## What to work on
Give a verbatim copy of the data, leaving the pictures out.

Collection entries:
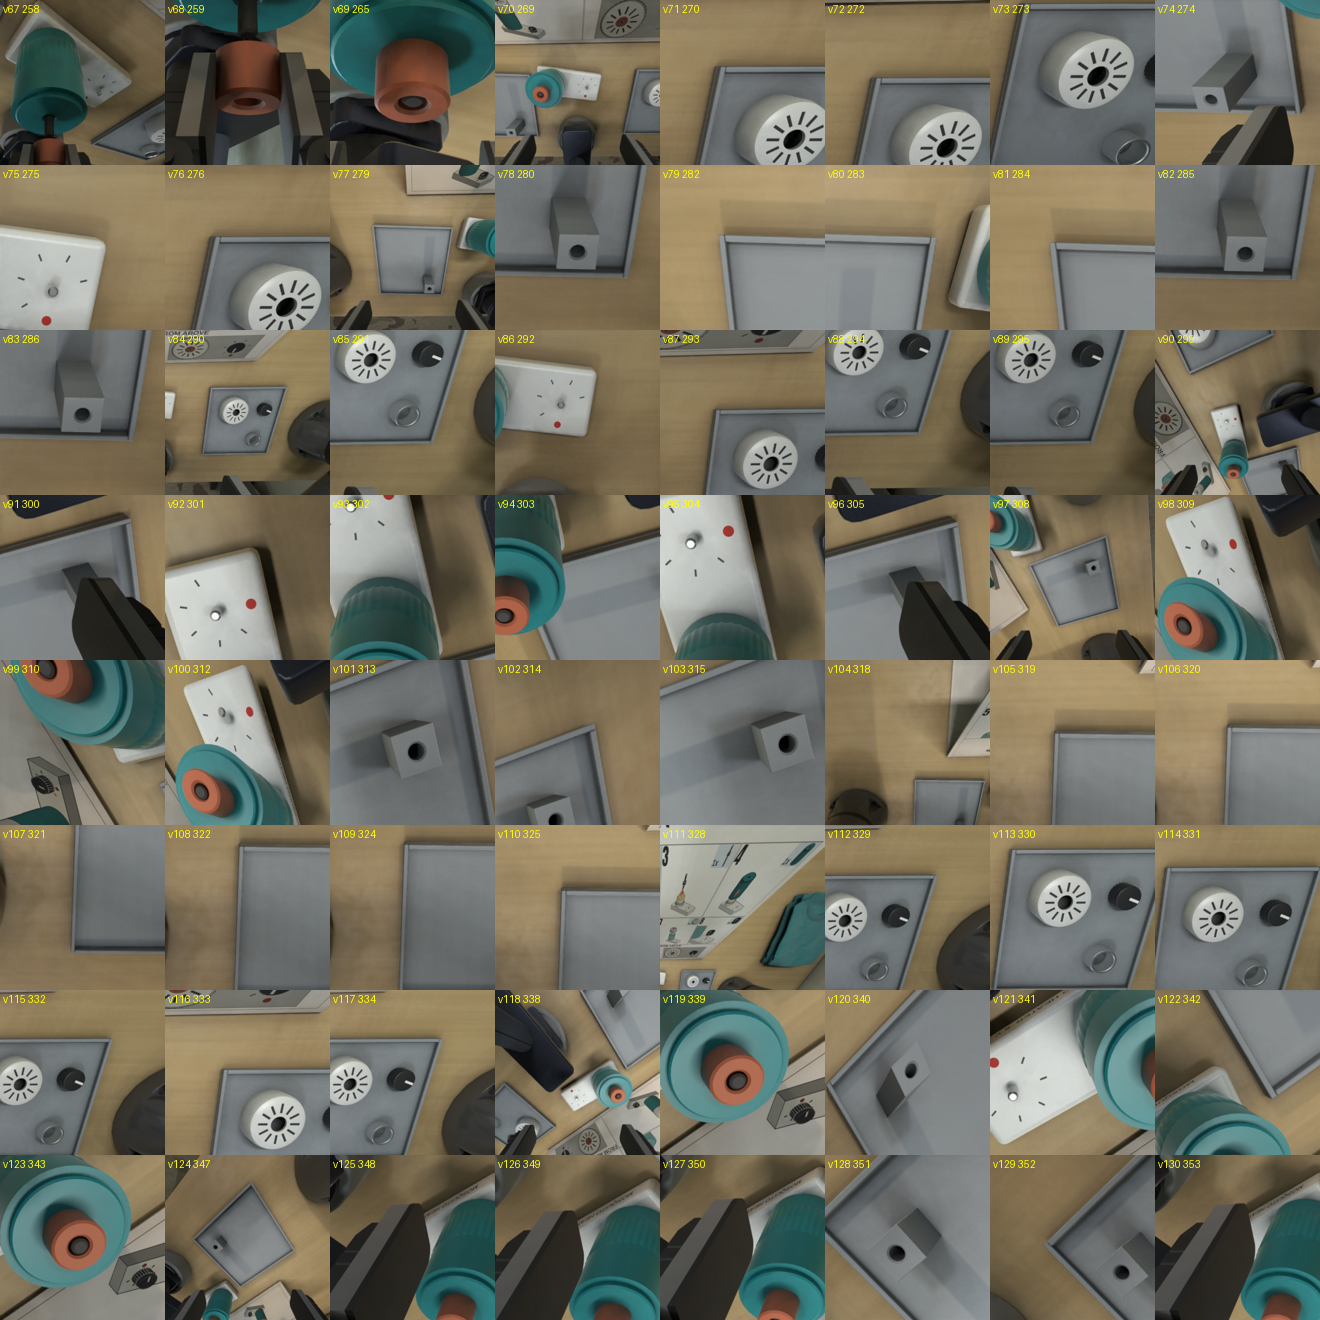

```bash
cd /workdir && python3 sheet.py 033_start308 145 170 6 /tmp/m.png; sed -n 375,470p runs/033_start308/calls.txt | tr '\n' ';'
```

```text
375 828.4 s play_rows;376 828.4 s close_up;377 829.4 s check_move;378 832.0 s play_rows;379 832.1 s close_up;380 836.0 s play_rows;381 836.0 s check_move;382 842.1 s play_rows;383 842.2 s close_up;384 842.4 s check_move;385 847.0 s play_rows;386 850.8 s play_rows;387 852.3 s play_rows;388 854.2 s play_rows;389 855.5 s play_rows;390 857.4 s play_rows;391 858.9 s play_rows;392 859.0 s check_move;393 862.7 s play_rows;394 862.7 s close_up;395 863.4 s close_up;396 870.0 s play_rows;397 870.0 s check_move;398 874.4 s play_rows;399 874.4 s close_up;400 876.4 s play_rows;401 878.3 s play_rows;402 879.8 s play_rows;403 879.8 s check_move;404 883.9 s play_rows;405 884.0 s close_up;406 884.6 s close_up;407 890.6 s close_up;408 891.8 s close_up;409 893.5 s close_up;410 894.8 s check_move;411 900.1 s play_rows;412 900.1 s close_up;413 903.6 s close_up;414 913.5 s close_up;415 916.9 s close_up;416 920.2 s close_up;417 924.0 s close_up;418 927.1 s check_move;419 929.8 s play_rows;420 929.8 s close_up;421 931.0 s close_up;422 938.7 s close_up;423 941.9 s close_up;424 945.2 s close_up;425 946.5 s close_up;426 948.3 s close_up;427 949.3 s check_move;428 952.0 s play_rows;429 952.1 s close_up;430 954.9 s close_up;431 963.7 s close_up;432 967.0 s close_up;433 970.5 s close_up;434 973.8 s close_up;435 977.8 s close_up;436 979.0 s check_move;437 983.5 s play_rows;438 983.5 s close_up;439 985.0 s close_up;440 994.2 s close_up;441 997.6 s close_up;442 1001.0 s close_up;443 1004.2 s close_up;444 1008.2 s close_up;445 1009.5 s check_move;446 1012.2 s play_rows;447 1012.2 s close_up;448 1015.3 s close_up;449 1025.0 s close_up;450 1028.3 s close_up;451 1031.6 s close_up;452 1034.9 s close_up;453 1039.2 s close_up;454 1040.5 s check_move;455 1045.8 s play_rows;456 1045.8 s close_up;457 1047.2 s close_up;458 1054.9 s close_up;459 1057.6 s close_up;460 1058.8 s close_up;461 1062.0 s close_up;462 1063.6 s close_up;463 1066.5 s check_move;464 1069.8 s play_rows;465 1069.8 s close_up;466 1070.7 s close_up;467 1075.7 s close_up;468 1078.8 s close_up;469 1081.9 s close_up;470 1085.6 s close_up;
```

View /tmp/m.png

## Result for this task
```bash
cd /workdir && python3 sheet.py 033_start308 145 170 6 /tmp/m.png; sed -n 375,470p runs/033_start308/calls.txt | tr '\n' ';'
```

```text
375 828.4 s play_rows;376 828.4 s close_up;377 829.4 s check_move;378 832.0 s play_rows;379 832.1 s close_up;380 836.0 s play_rows;381 836.0 s check_move;382 842.1 s play_rows;383 842.2 s close_up;384 842.4 s check_move;385 847.0 s play_rows;386 850.8 s play_rows;387 852.3 s play_rows;388 854.2 s play_rows;389 855.5 s play_rows;390 857.4 s play_rows;391 858.9 s play_rows;392 859.0 s check_move;393 862.7 s play_rows;394 862.7 s close_up;395 863.4 s close_up;396 870.0 s play_rows;397 870.0 s check_move;398 874.4 s play_rows;399 874.4 s close_up;400 876.4 s play_rows;401 878.3 s play_rows;402 879.8 s play_rows;403 879.8 s check_move;404 883.9 s play_rows;405 884.0 s close_up;406 884.6 s close_up;407 890.6 s close_up;408 891.8 s close_up;409 893.5 s close_up;410 894.8 s check_move;411 900.1 s play_rows;412 900.1 s close_up;413 903.6 s close_up;414 913.5 s close_up;415 916.9 s close_up;416 920.2 s close_up;417 924.0 s close_up;418 927.1 s check_move;419 929.8 s play_rows;420 929.8 s close_up;421 931.0 s close_up;422 938.7 s close_up;423 941.9 s close_up;424 945.2 s close_up;425 946.5 s close_up;426 948.3 s close_up;427 949.3 s check_move;428 952.0 s play_rows;429 952.1 s close_up;430 954.9 s close_up;431 963.7 s close_up;432 967.0 s close_up;433 970.5 s close_up;434 973.8 s close_up;435 977.8 s close_up;436 979.0 s check_move;437 983.5 s play_rows;438 983.5 s close_up;439 985.0 s close_up;440 994.2 s close_up;441 997.6 s close_up;442 1001.0 s close_up;443 1004.2 s close_up;444 1008.2 s close_up;445 1009.5 s check_move;446 1012.2 s play_rows;447 1012.2 s close_up;448 1015.3 s close_up;449 1025.0 s close_up;450 1028.3 s close_up;451 1031.6 s close_up;452 1034.9 s close_up;453 1039.2 s close_up;454 1040.5 s check_move;455 1045.8 s play_rows;456 1045.8 s close_up;457 1047.2 s close_up;458 1054.9 s close_up;459 1057.6 s close_up;460 1058.8 s close_up;461 1062.0 s close_up;462 1063.6 s close_up;463 1066.5 s check_move;464 1069.8 s play_rows;465 1069.8 s close_up;466 1070.7 s close_up;467 1075.7 s close_up;468 1078.8 s close_up;469 1081.9 s close_up;470 1085.6 s close_up;
```

View /tmp/m.png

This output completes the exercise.